Поэзия, доложу вам, дело тяжкое. Однако схема финала у меня в мозгах начерталась. Надеюсь закончить оптимистически, в таком смысле: чего это ты все молчишь да таишься, какой-то мир в собственной душе обнаружил. Во-первых, имей в виду, никакой души нет, наукой доказано. Во-вторых, что это за индивидуализм в наше бодрое время? Жми в родной коллектив, раскайся на собрании, и все будет на уровне мировых стандартов. Думаю толкнуть в какой-нибудь популярный журнал для юношества. Как вы полагаете,— он обвел всех, кто был в комнате, насмешливым лихорадочным взглядом,— возьмут?

— Я думаю, возьмут,— принимая условия игры, серьезно сказал Костя.— Только, по-моему, довольно примитивные рифмы.

— Достаточно, молодые люди,— перебил Владимир Георгиевич.— Тютчев для подобных упражнений объект мало подходящий.— Он повернулся к Мухе,— А читаешь ты превосходно.

— Благодарю! — Муха сотворил рыцарский поклон.

— И ты, конечно, разделяешь философию этого стихотворения? — спросил учитель школы каратэ.— «Silentium» — так, кажется, оно: называется? «Молчание»...

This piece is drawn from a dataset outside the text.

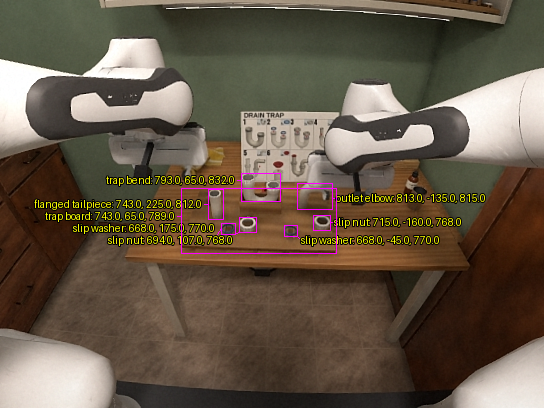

— Лучше не продолжайте! — вдруг закричал Муха.— Ведь будет назидание? Мораль? Не надо! Я сыт этим по горло... Все мы сыты!— Он обвел взглядом лица ребят, избегая взрослых.— Мы дохнем от ваших поучений! И проку от них — ноль! Потому что...— Он задохнулся от возбуждения,— Потому что в них нет и капли правды! Вы говорите нам одно, а думаете другое! Учите благородству, честности и прочее, а сами поступаете навыворот!

— Все? — спокойно спросил Владимир Георгиевич.

— Все! Все, как один! Только когда вырвешься из ваших лап, можно стать человеком! Вот, полюбуйтесь: Жгут! Дуля! Да и Ленка... Были нормальными людьми. А теперь? Тьфу! Смотреть противно! Дуля, ты бы уж совсем наголо дал себя обкорнать, что ли... Чего на полпути остановился? А ножом и вилкой тебя пользоваться научили? Научись! Без этого в интеллигентном обществе...

— Муха! — перебил Дуля.— Ты что, взбесился?

— Нет, почему же взбесился? — сказал Костя.— Он так думает.

— А ты, конечно, думаешь иначе? — зло спросил Муха.

— Все мы думаем иначе! — вдруг выкрикнул Очкарик.

— Смотрите!— театрально изумился Муха.— Наш тихоня заговорил. И как! Нет, я ничего не понимаю, конец света.

— Муха,— сказал Жгут,— я там... Когда мы собирались, был нормальным человеком?

Стало очень тихо, и Муха не нашелся сразу с ответом.

— Разумеется,— нарушил молчание Костя,— ему только такое окружение и нужно: он повелевает, остальные подчиняются...

— Сдаюсь, сдаюсь!— Муха шутовски зажал уши.— Как говорится, один в поле не воин.— Его взгляд опять метнулся по лицам Жгута, Дули, Очкарика, Лены.— Быстро вас перетряхнули. Ладно... Понимаю: надо рвать когти.— Он опять взглянул на Лену.— Да! Как же это так? Удаляться без подарка негоже. Вот что!— Муха подбежал к Лене, схватив ее за руку, сорвал со стула и резко толкнул к Косте.— Забирай! Не жалко! Я человек щедрый, дарю! — Костя вскочил, и теперь он и Лена стояли друг против друга.— Ну, чего же ты? Забирай, говорю. Ведь ты... Как это? Все забываю слово... Любишь ее! — И внезапно голос Мухи сорвался.